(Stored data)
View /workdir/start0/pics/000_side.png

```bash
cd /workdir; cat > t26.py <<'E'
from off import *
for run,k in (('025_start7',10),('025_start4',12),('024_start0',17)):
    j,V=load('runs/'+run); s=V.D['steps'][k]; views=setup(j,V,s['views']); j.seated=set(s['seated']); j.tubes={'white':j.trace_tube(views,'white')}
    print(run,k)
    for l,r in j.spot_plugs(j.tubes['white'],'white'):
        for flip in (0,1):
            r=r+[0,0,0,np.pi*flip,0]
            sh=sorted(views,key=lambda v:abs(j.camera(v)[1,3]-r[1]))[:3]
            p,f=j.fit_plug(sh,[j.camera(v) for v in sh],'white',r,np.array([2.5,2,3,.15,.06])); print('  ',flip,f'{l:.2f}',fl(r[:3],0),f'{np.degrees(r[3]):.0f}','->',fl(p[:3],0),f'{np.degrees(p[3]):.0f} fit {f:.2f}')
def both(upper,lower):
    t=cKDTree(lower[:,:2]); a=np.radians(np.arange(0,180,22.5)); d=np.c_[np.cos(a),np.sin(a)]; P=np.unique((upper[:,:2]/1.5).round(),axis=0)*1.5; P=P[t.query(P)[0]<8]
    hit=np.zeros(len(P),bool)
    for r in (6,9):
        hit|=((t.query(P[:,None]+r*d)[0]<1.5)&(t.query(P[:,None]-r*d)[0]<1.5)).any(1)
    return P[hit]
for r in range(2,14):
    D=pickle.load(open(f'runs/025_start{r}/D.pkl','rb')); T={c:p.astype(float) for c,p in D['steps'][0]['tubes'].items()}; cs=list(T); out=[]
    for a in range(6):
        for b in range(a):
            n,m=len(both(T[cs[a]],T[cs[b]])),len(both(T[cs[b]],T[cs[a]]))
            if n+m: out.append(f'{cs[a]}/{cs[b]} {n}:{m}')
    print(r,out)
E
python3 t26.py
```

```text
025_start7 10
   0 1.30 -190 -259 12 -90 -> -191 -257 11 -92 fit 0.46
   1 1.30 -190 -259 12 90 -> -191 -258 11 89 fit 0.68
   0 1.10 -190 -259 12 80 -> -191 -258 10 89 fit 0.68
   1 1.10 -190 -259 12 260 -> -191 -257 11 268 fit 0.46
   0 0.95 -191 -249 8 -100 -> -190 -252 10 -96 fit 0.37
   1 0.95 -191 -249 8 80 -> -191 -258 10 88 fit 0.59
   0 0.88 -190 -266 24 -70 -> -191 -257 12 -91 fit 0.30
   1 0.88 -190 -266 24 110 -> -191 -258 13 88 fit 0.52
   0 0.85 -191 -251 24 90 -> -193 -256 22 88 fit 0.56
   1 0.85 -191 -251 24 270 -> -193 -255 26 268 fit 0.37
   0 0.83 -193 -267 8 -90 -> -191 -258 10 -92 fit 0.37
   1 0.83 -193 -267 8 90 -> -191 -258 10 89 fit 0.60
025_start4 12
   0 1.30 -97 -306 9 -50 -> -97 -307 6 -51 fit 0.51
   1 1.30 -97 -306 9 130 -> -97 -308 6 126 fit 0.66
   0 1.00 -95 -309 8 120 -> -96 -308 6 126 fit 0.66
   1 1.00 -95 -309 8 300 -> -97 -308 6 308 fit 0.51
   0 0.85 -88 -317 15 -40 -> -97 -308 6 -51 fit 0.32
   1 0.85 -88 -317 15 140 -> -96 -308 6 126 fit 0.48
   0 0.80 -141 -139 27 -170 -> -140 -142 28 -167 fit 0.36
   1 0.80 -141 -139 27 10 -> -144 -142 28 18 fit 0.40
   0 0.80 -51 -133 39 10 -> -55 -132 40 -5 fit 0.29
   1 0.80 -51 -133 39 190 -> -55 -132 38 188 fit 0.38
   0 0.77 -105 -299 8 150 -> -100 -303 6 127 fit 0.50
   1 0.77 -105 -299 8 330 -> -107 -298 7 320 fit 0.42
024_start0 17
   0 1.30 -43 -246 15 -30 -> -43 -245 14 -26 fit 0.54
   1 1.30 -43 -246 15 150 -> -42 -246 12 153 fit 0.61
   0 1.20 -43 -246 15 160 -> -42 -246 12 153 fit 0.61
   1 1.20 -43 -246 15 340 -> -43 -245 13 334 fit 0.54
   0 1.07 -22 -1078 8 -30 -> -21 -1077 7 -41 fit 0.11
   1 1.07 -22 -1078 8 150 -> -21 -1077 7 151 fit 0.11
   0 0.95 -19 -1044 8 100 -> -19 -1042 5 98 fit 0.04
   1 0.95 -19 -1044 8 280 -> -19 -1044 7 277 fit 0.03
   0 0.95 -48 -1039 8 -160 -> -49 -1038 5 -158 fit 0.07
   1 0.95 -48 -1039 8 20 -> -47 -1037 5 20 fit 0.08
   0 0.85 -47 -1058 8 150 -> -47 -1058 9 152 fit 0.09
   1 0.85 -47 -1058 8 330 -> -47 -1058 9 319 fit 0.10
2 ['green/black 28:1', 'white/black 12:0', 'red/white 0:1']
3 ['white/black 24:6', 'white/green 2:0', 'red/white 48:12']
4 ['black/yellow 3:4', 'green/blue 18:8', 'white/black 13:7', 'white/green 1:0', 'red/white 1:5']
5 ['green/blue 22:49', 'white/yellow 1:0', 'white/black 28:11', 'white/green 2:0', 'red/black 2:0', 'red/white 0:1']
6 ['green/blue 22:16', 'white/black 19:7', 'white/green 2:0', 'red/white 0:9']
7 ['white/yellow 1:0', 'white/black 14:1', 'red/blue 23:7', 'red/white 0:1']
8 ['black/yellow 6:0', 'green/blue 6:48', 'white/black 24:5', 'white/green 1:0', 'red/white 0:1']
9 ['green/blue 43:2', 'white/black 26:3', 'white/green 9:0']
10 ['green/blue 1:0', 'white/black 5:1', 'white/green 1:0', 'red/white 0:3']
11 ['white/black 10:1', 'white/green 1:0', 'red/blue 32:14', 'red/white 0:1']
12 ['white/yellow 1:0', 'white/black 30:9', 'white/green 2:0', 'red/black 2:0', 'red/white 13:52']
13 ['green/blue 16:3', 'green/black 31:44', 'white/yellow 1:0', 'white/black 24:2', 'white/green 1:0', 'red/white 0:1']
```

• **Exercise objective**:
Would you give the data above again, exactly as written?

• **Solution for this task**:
View /workdir/start0/pics/000_side.png

```bash
cd /workdir; cat > t26.py <<'E'
from off import *
for run,k in (('025_start7',10),('025_start4',12),('024_start0',17)):
    j,V=load('runs/'+run); s=V.D['steps'][k]; views=setup(j,V,s['views']); j.seated=set(s['seated']); j.tubes={'white':j.trace_tube(views,'white')}
    print(run,k)
    for l,r in j.spot_plugs(j.tubes['white'],'white'):
        for flip in (0,1):
            r=r+[0,0,0,np.pi*flip,0]
            sh=sorted(views,key=lambda v:abs(j.camera(v)[1,3]-r[1]))[:3]
            p,f=j.fit_plug(sh,[j.camera(v) for v in sh],'white',r,np.array([2.5,2,3,.15,.06])); print('  ',flip,f'{l:.2f}',fl(r[:3],0),f'{np.degrees(r[3]):.0f}','->',fl(p[:3],0),f'{np.degrees(p[3]):.0f} fit {f:.2f}')
def both(upper,lower):
    t=cKDTree(lower[:,:2]); a=np.radians(np.arange(0,180,22.5)); d=np.c_[np.cos(a),np.sin(a)]; P=np.unique((upper[:,:2]/1.5).round(),axis=0)*1.5; P=P[t.query(P)[0]<8]
    hit=np.zeros(len(P),bool)
    for r in (6,9):
        hit|=((t.query(P[:,None]+r*d)[0]<1.5)&(t.query(P[:,None]-r*d)[0]<1.5)).any(1)
    return P[hit]
for r in range(2,14):
    D=pickle.load(open(f'runs/025_start{r}/D.pkl','rb')); T={c:p.astype(float) for c,p in D['steps'][0]['tubes'].items()}; cs=list(T); out=[]
    for a in range(6):
        for b in range(a):
            n,m=len(both(T[cs[a]],T[cs[b]])),len(both(T[cs[b]],T[cs[a]]))
            if n+m: out.append(f'{cs[a]}/{cs[b]} {n}:{m}')
    print(r,out)
E
python3 t26.py
```

```text
025_start7 10
   0 1.30 -190 -259 12 -90 -> -191 -257 11 -92 fit 0.46
   1 1.30 -190 -259 12 90 -> -191 -258 11 89 fit 0.68
   0 1.10 -190 -259 12 80 -> -191 -258 10 89 fit 0.68
   1 1.10 -190 -259 12 260 -> -191 -257 11 268 fit 0.46
   0 0.95 -191 -249 8 -100 -> -190 -252 10 -96 fit 0.37
   1 0.95 -191 -249 8 80 -> -191 -258 10 88 fit 0.59
   0 0.88 -190 -266 24 -70 -> -191 -257 12 -91 fit 0.30
   1 0.88 -190 -266 24 110 -> -191 -258 13 88 fit 0.52
   0 0.85 -191 -251 24 90 -> -193 -256 22 88 fit 0.56
   1 0.85 -191 -251 24 270 -> -193 -255 26 268 fit 0.37
   0 0.83 -193 -267 8 -90 -> -191 -258 10 -92 fit 0.37
   1 0.83 -193 -267 8 90 -> -191 -258 10 89 fit 0.60
025_start4 12
   0 1.30 -97 -306 9 -50 -> -97 -307 6 -51 fit 0.51
   1 1.30 -97 -306 9 130 -> -97 -308 6 126 fit 0.66
   0 1.00 -95 -309 8 120 -> -96 -308 6 126 fit 0.66
   1 1.00 -95 -309 8 300 -> -97 -308 6 308 fit 0.51
   0 0.85 -88 -317 15 -40 -> -97 -308 6 -51 fit 0.32
   1 0.85 -88 -317 15 140 -> -96 -308 6 126 fit 0.48
   0 0.80 -141 -139 27 -170 -> -140 -142 28 -167 fit 0.36
   1 0.80 -141 -139 27 10 -> -144 -142 28 18 fit 0.40
   0 0.80 -51 -133 39 10 -> -55 -132 40 -5 fit 0.29
   1 0.80 -51 -133 39 190 -> -55 -132 38 188 fit 0.38
   0 0.77 -105 -299 8 150 -> -100 -303 6 127 fit 0.50
   1 0.77 -105 -299 8 330 -> -107 -298 7 320 fit 0.42
024_start0 17
   0 1.30 -43 -246 15 -30 -> -43 -245 14 -26 fit 0.54
   1 1.30 -43 -246 15 150 -> -42 -246 12 153 fit 0.61
   0 1.20 -43 -246 15 160 -> -42 -246 12 153 fit 0.61
   1 1.20 -43 -246 15 340 -> -43 -245 13 334 fit 0.54
   0 1.07 -22 -1078 8 -30 -> -21 -1077 7 -41 fit 0.11
   1 1.07 -22 -1078 8 150 -> -21 -1077 7 151 fit 0.11
   0 0.95 -19 -1044 8 100 -> -19 -1042 5 98 fit 0.04
   1 0.95 -19 -1044 8 280 -> -19 -1044 7 277 fit 0.03
   0 0.95 -48 -1039 8 -160 -> -49 -1038 5 -158 fit 0.07
   1 0.95 -48 -1039 8 20 -> -47 -1037 5 20 fit 0.08
   0 0.85 -47 -1058 8 150 -> -47 -1058 9 152 fit 0.09
   1 0.85 -47 -1058 8 330 -> -47 -1058 9 319 fit 0.10
2 ['green/black 28:1', 'white/black 12:0', 'red/white 0:1']
3 ['white/black 24:6', 'white/green 2:0', 'red/white 48:12']
4 ['black/yellow 3:4', 'green/blue 18:8', 'white/black 13:7', 'white/green 1:0', 'red/white 1:5']
5 ['green/blue 22:49', 'white/yellow 1:0', 'white/black 28:11', 'white/green 2:0', 'red/black 2:0', 'red/white 0:1']
6 ['green/blue 22:16', 'white/black 19:7', 'white/green 2:0', 'red/white 0:9']
7 ['white/yellow 1:0', 'white/black 14:1', 'red/blue 23:7', 'red/white 0:1']
8 ['black/yellow 6:0', 'green/blue 6:48', 'white/black 24:5', 'white/green 1:0', 'red/white 0:1']
9 ['green/blue 43:2', 'white/black 26:3', 'white/green 9:0']
10 ['green/blue 1:0', 'white/black 5:1', 'white/green 1:0', 'red/white 0:3']
11 ['white/black 10:1', 'white/green 1:0', 'red/blue 32:14', 'red/white 0:1']
12 ['white/yellow 1:0', 'white/black 30:9', 'white/green 2:0', 'red/black 2:0', 'red/white 13:52']
13 ['green/blue 16:3', 'green/black 31:44', 'white/yellow 1:0', 'white/black 24:2', 'white/green 1:0', 'red/white 0:1']
```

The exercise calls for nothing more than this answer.